Victims' Symptom
,
Ana Peraica
, 16 jan 2008
Tagged as:
ptsd, victims
- What is the difference of your project and other projects of the kind, like governmental memorials? And the other Iraqi Memorial?
I realize this is a very problematic and messy undertaking. We (particularly U.S. citizens), bear implicit responsibility for the deaths of many thousands of people in a country we know very little about on the other side of the globe. The primary question I am asking through this project is essentially - how do we respond as artists – is it possible to respond - to the deaths of Iraqi civilians that is occurring as the result of the actions of our government?
I first conceptualized Iraqimemorial.org in reaction to the publication online of the 5201 proposals for the official World Trade Center Memorial Competition in the fall of 2003. Even though the War in Iraq was still in it’s first year, civilian and military casualties already far exceeded the nearly 3,000 victims of the terrorist attack of 9/11. I thought, at the time, that there would never be an official call for proposals for a memorial to the innocent civilians killed in this war – a war that was, sadly, politically predicated by a propagandistic build up that, in the United States, sought to create a link between Iraq and the attacks of 9/11.

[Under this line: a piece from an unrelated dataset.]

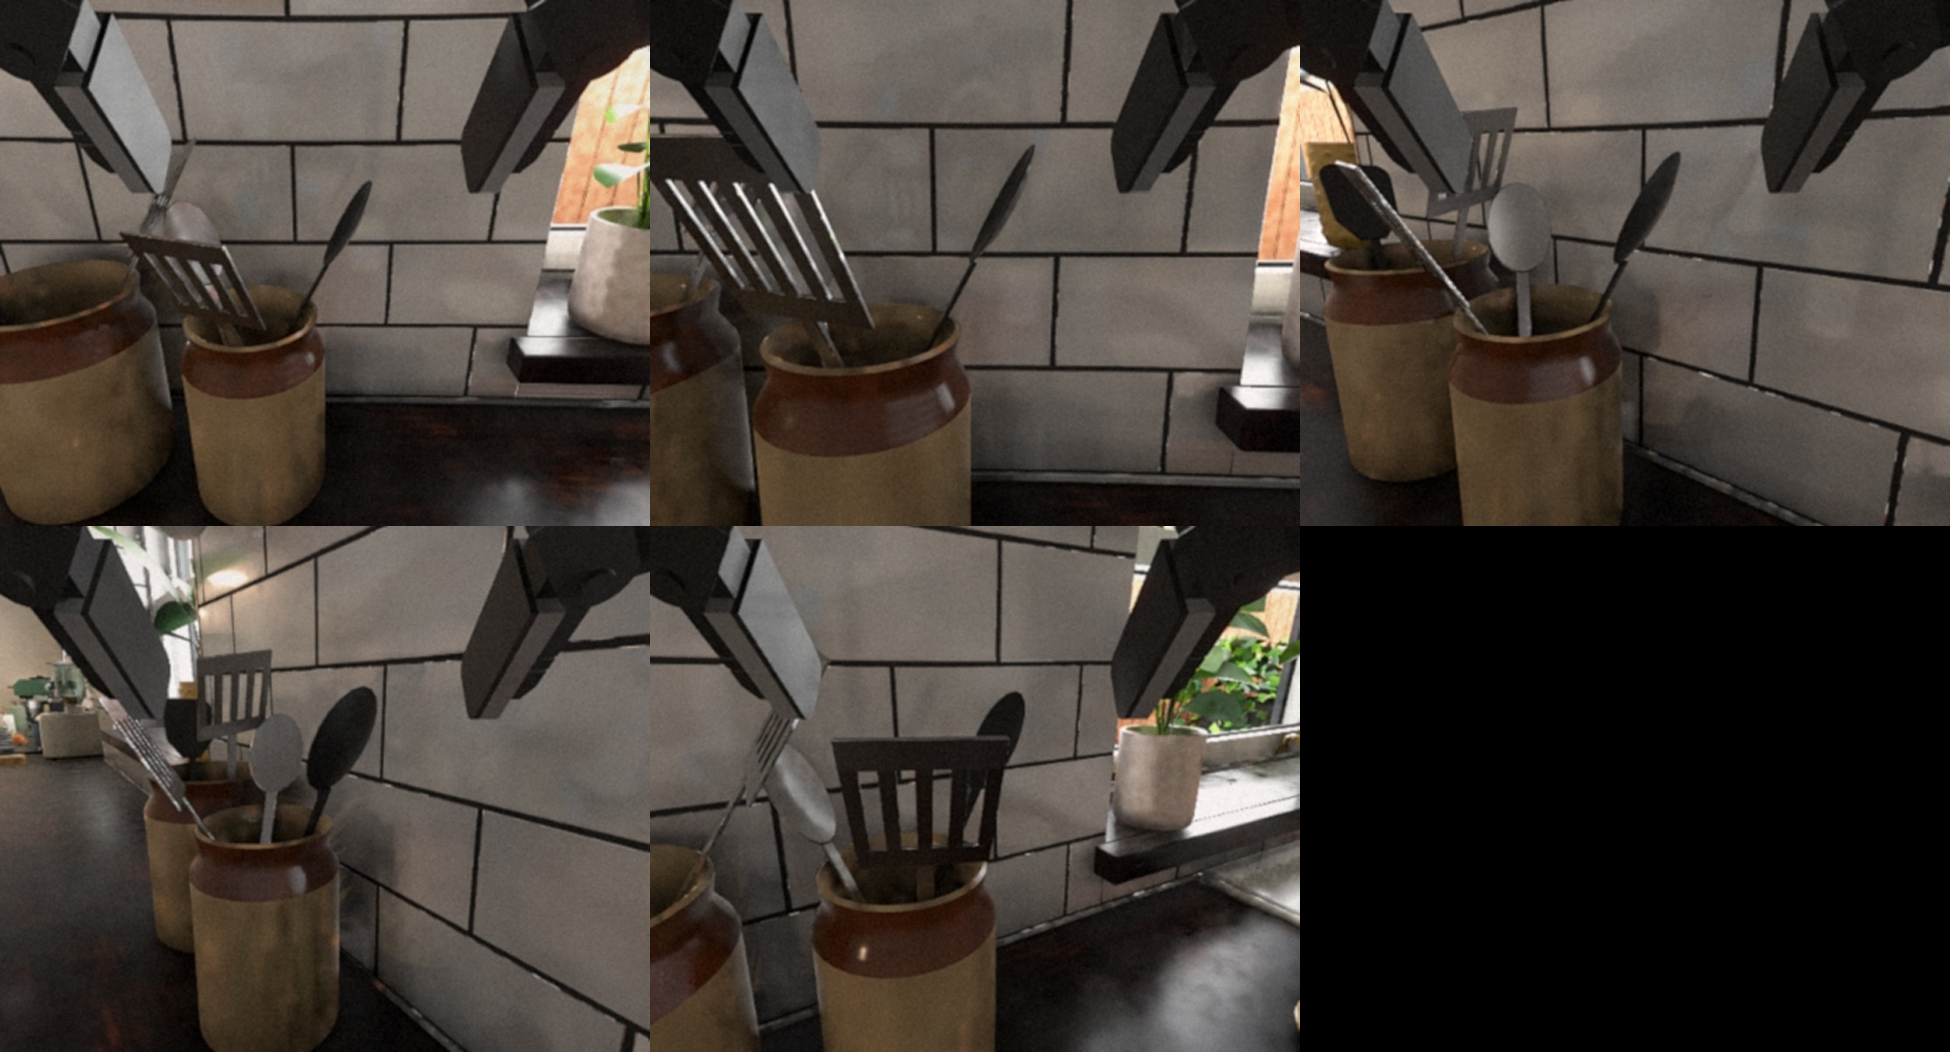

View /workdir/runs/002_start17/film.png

As the project idea evolved, I move away from my first instinct, which was to purely mimic the design of the WTC site towards a more thoughtful and serious attempt at creating a project that would seek to honour and memorialize the civilian victims of the War in Iraq through an open call for proposed, imagined memorials. Iraqimemorial.org is very similar to, and in fact uses standard methods of any typical “Call for Proposals” for a memorial or other public art or architecture competition. From my research prior to launching this project, the vast majority of memorials online to the Iraq war are primarily focused on the military dead – either en masse or individually. There are a few projects and websites dedicated to “the victims of terrorism” and such, but few that are solely focused on recognizing the civilian casualties in Iraq.
In the end it was the importance of creating a forum for artists to focus on the issue of civilian casualties in the war that moved me to get beyond any coincidental and likely unavoidable similarities between this project and others. As a practicing artist, one is always concerned about originality - yet in this context, I was troubled to think that other projects variously addressing the human toll of this war would cause me to abandon the effort and concept behind Iraqimemorial.org: the issue at hand is too important and deserving of further examination by artists.
I have put this project out there, in large part, as a memorial in and of itself – perhaps a futile gesture in light of the very real suffering by the Iraqi people – a suffering I can only imagine yet cannot disconnect from my level of comfort and complicity. I am hopeful that artists might respond to this project by creating ideas that seek to recognize the complicated nature of memorials and to question the social/political role of artists in such a difficult and very real context of death.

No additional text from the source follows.